Of course this was what happened to every intelligent contemporary,
this encounter with ideas, this restatement and ventilation of the
old truths and the old heresies. Only in this way does a man make a
view his own, only so does he incorporate it. These are our real
turning points. The significant, the essential moments in the life
of any one worth consideration are surely these moments when for the
first time he faces towards certain broad ideas and certain broad
facts.
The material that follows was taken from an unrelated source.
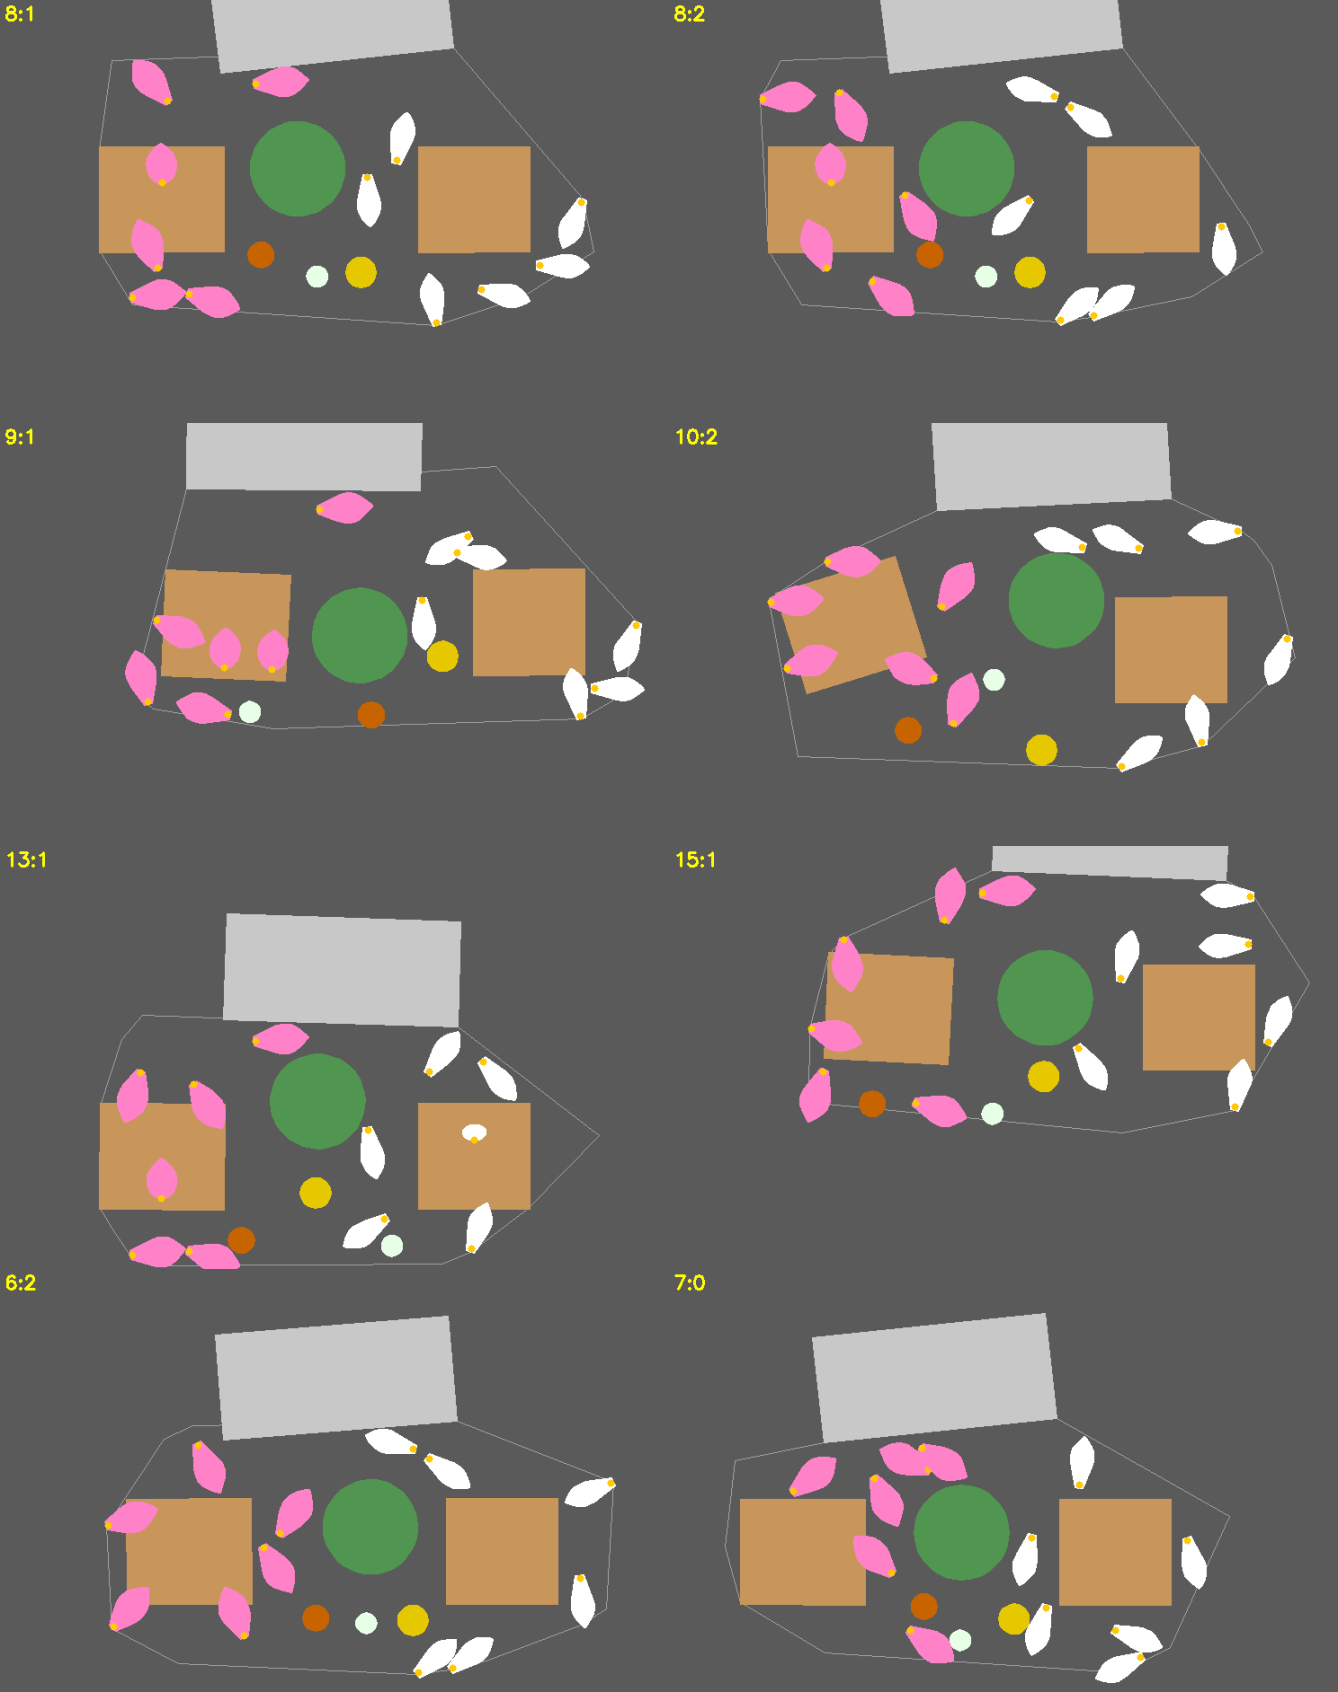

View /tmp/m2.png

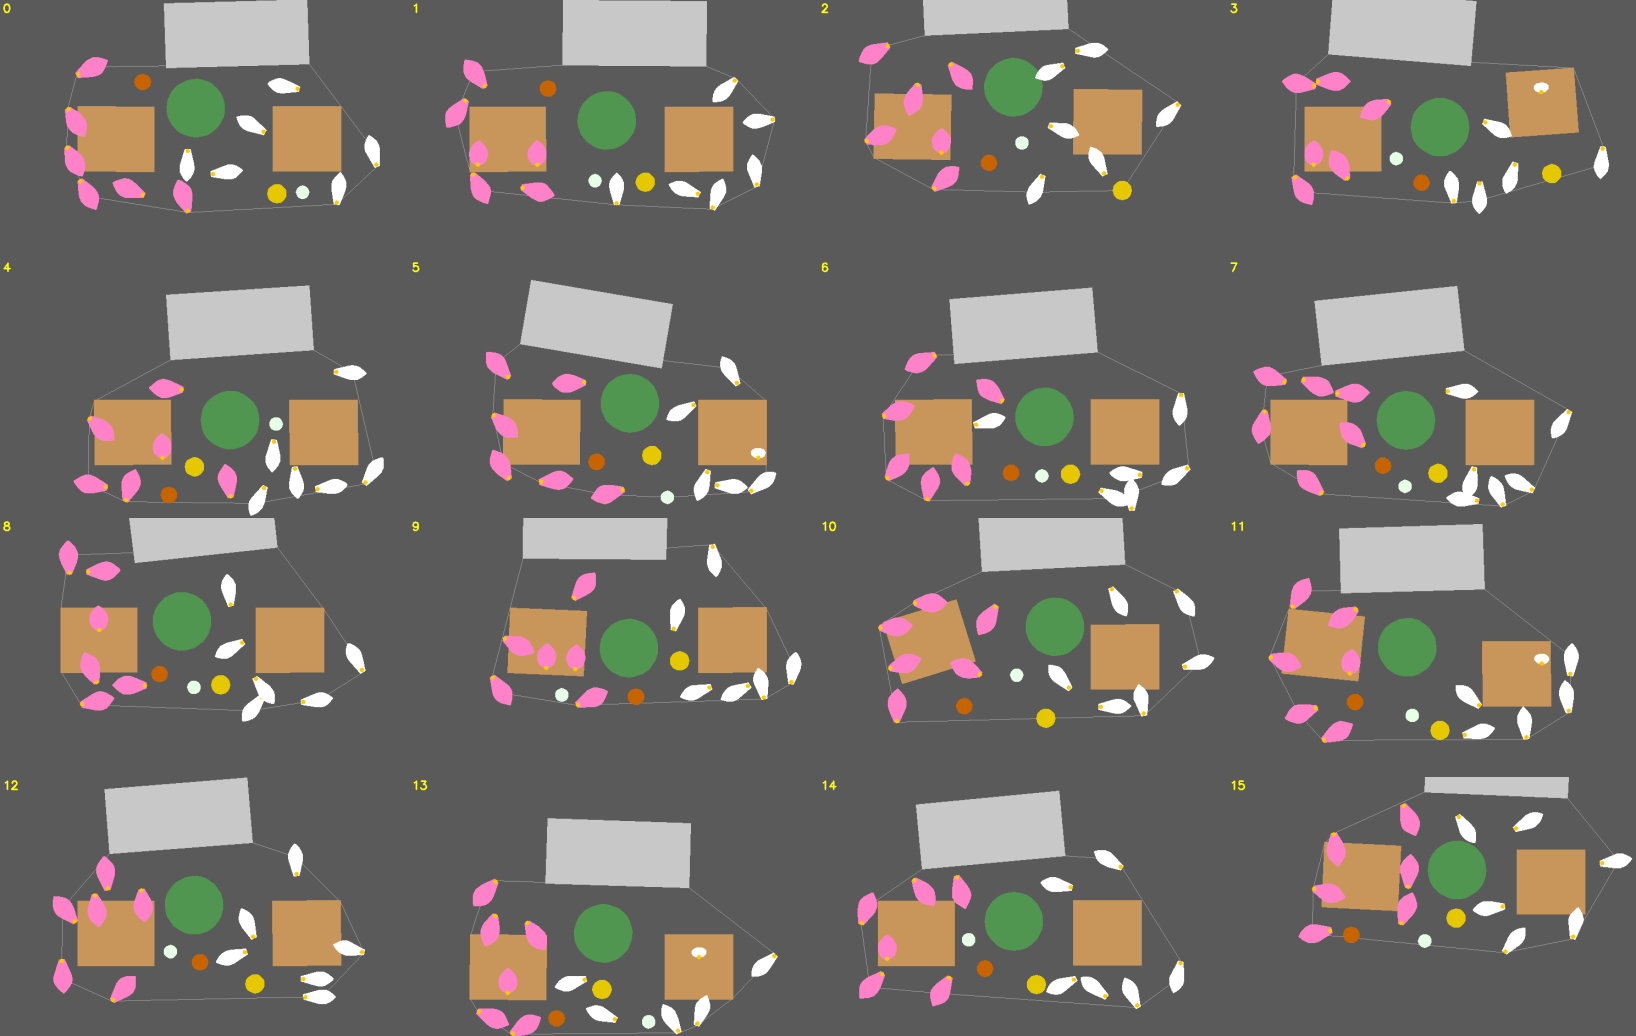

Life nowadays consists of adventures among generalizations.
In class-rooms after the lecture, in studies in the small hours,
among books or during solitary walks, the drama of the modern career
begins. Suddenly a man sees his line, his intention. Yet though we
are all of us writing long novels--White's world was the literary
world, and that is how it looked to him--which profess to set out
the lives of men, this part of the journey, this crucial passage
among the Sphinxes, is still done--when it is done at all--slightly,
evasively. Why?

White fell back on his professionalism. "It does not make a book.
It makes a novel into a treatise, it turns it into a dissertation."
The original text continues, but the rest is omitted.